Sorry for the rant, I was very excited to see a blog category specifially for Intranet analytics I had to comment away!
angiebb Says:
December 28th, 2008 at 3:34 pm
Thomas, thanks for you insights. It’s great that your organization does analytics on your intranet sites. That’s one area where many companies fall down, and terribly.
I completely agree with you that there are times when increasing time spent is actually better, and your examples are good. When I wrote the post, I was imagining a company that does little to no analytics on their intranet, and TOS is a quick and dirty way to get someone’s attention: enough to know that this stuff definitely IS worth analyzing, and it might not take much in terms of improvement to completely recoup whatever investment is made in analytics capabilities (people and/or tools).
I appreciate your comments!
March 12th, 2009 at 3:42 pm
In my ideal world, I would love to be able to track end tasks that have been completed by users.
It would provide an understanding of what tasks people are completing in their usage. I would love to be able to say:
In the month of February, our portal serviced:
-3809 requests for payroll information
-202 proposal were downloaded
-312 new client were found from our CRM
-etc.
IMHO keeping track of these behaviors relates more specifically to a portal’s value.
Unfortunately to do so, our portal would require extensive tagging, which is not a high priority.

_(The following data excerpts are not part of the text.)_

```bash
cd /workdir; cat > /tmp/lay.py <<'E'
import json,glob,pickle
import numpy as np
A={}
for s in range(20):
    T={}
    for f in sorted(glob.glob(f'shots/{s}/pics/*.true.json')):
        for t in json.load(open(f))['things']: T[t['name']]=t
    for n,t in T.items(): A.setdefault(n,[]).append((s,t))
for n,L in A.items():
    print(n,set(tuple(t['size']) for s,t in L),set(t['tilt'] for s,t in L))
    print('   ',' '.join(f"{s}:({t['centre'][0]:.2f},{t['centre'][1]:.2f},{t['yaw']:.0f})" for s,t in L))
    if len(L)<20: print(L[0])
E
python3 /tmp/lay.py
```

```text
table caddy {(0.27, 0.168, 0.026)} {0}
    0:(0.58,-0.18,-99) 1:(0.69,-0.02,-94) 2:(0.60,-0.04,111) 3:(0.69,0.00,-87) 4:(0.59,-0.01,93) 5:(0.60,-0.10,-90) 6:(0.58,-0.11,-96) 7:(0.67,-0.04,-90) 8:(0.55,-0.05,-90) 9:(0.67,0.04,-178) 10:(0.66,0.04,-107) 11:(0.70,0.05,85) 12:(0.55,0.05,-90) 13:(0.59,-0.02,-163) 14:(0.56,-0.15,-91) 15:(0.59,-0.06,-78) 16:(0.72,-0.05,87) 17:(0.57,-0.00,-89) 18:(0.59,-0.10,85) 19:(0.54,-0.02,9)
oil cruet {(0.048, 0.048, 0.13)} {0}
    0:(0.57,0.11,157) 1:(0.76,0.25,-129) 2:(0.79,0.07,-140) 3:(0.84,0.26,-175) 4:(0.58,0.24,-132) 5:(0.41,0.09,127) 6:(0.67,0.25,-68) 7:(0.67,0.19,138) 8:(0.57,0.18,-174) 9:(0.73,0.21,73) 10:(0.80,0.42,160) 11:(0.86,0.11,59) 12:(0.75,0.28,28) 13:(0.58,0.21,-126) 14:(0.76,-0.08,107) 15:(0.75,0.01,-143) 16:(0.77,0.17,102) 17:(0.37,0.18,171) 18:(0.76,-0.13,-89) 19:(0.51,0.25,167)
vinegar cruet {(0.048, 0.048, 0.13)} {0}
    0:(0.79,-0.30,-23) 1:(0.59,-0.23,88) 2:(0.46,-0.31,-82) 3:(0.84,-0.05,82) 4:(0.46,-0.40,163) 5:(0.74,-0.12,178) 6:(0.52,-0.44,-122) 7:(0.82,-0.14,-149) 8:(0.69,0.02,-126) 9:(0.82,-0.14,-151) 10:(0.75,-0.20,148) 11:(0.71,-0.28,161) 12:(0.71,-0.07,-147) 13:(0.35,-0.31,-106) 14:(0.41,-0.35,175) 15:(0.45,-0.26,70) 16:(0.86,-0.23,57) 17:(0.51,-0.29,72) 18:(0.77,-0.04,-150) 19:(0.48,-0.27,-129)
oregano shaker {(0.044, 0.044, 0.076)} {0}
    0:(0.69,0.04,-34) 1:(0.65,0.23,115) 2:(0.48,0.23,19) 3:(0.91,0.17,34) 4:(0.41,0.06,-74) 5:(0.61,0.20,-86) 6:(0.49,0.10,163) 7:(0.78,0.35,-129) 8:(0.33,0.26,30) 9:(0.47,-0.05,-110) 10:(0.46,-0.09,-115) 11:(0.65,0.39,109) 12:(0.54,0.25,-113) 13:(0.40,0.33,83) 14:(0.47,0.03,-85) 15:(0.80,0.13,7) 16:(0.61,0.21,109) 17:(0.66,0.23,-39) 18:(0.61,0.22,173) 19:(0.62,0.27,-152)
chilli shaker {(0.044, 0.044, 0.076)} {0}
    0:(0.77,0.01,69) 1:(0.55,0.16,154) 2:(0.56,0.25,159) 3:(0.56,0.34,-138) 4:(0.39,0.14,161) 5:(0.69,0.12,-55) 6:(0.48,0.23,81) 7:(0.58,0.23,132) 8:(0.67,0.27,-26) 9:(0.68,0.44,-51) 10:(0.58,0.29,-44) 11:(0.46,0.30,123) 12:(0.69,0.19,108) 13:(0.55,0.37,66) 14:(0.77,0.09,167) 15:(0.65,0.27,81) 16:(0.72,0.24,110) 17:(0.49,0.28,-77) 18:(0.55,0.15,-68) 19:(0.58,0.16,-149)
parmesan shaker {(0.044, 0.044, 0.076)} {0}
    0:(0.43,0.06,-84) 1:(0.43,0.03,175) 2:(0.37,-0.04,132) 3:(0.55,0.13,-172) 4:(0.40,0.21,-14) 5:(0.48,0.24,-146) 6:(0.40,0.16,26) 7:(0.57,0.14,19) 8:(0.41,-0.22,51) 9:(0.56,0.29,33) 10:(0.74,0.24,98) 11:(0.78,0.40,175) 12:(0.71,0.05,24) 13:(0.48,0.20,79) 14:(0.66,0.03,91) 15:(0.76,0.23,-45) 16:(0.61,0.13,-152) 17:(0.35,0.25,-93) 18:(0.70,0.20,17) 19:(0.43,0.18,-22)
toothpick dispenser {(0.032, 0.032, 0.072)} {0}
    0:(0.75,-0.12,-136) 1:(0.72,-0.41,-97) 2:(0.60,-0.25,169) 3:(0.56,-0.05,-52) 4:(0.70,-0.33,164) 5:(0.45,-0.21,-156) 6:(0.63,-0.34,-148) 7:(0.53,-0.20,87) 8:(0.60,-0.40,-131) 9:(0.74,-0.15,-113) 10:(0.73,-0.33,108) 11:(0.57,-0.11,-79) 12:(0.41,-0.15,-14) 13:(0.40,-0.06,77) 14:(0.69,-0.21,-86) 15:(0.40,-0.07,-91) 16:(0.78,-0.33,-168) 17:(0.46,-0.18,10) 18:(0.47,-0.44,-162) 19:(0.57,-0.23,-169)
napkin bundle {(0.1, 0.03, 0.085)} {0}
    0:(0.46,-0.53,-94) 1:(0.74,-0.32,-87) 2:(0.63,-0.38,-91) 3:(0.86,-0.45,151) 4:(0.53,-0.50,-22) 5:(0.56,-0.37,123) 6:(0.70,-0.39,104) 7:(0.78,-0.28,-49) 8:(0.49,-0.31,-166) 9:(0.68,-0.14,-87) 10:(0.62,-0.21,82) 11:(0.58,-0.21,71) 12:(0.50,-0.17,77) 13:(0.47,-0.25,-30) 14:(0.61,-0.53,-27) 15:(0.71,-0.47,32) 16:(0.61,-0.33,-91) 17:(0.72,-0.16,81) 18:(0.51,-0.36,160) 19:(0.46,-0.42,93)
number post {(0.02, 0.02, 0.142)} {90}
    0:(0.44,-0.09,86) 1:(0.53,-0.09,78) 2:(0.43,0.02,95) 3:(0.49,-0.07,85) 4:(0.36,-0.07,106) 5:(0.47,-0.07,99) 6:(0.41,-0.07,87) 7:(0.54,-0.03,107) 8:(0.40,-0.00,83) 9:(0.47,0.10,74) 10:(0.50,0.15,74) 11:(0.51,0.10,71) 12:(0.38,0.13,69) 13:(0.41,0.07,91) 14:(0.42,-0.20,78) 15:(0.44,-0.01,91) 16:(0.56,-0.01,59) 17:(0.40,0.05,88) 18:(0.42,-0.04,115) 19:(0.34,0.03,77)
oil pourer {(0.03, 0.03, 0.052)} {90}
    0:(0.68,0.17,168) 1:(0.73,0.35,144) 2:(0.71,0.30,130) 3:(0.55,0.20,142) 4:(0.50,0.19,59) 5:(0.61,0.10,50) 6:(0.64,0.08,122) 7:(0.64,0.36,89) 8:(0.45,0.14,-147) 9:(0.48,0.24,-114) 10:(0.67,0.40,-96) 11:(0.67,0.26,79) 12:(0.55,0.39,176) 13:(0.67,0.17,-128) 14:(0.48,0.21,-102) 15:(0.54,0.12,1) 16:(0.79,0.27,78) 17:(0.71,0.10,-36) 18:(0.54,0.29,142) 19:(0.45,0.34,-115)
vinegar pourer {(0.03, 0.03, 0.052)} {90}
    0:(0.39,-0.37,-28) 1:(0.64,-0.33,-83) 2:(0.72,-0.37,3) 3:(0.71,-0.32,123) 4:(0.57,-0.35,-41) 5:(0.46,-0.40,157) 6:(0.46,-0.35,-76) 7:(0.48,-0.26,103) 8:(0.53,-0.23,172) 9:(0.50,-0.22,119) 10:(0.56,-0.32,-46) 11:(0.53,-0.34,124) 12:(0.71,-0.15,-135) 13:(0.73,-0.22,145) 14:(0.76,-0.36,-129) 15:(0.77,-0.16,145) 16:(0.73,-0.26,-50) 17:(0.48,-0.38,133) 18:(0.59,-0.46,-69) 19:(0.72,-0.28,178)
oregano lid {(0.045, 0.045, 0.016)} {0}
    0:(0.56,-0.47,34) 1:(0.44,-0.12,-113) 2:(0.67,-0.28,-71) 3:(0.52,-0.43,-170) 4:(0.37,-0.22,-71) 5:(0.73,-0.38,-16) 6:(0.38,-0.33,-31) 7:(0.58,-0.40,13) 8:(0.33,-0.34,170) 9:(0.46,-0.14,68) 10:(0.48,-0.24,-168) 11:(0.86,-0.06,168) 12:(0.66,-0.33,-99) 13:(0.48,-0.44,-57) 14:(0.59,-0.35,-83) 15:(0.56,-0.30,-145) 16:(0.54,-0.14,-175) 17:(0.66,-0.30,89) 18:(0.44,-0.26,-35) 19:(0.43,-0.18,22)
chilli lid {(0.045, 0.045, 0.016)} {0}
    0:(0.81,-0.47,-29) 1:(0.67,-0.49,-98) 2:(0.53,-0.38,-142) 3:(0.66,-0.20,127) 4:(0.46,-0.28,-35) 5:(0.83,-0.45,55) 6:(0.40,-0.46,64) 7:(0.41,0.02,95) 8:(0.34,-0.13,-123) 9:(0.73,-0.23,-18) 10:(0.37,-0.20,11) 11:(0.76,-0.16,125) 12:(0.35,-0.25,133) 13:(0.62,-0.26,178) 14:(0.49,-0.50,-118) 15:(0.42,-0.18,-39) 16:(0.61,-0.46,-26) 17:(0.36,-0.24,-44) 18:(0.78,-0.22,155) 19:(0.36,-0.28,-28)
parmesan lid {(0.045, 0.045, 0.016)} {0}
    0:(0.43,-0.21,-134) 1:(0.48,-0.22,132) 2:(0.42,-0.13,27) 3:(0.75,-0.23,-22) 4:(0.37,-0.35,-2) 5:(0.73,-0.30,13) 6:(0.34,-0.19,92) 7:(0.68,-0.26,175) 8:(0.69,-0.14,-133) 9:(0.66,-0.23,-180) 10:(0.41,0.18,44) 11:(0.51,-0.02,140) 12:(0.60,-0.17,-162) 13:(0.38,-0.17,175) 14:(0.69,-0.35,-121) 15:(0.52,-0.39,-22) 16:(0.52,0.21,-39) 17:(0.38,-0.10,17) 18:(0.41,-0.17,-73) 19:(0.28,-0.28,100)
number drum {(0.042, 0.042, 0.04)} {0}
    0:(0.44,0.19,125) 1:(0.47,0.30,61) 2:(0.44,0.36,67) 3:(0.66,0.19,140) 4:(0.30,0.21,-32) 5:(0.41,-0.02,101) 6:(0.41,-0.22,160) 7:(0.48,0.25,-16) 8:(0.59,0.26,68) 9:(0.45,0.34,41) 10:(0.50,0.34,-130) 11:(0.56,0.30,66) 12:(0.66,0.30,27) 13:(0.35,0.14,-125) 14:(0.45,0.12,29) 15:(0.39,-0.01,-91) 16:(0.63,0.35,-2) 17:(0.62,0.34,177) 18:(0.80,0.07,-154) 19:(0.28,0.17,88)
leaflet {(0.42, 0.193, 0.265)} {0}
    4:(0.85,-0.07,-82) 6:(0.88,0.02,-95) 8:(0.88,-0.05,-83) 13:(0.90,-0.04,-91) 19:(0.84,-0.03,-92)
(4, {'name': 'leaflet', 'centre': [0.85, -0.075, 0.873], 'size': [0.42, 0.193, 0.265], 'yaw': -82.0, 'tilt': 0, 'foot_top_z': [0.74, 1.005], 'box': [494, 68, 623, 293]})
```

March 30th, 2009 at 12:00 pm
Are any of those tasks identifiable by URL? If so, then no additional tagging would be needed… you can set up “goals” or “conversions” based on the URL. Content groups can also be used to pull together similar activities (e.g. all the URLs that match pattern X represent proposal downloads, URLs match pattern Y represent a client find in CRM) for easier tracking.
I’ve got one content site for which I’m using logfiles (no tagging at all), and I’m able to track success metrics in that manner pretty well. Even if there isn’t a “thank you” page for every transaction, you can pick the URL that’s furthest along in the process so you have something to look at. It’s not perfect, but you can often still get some valuable insights.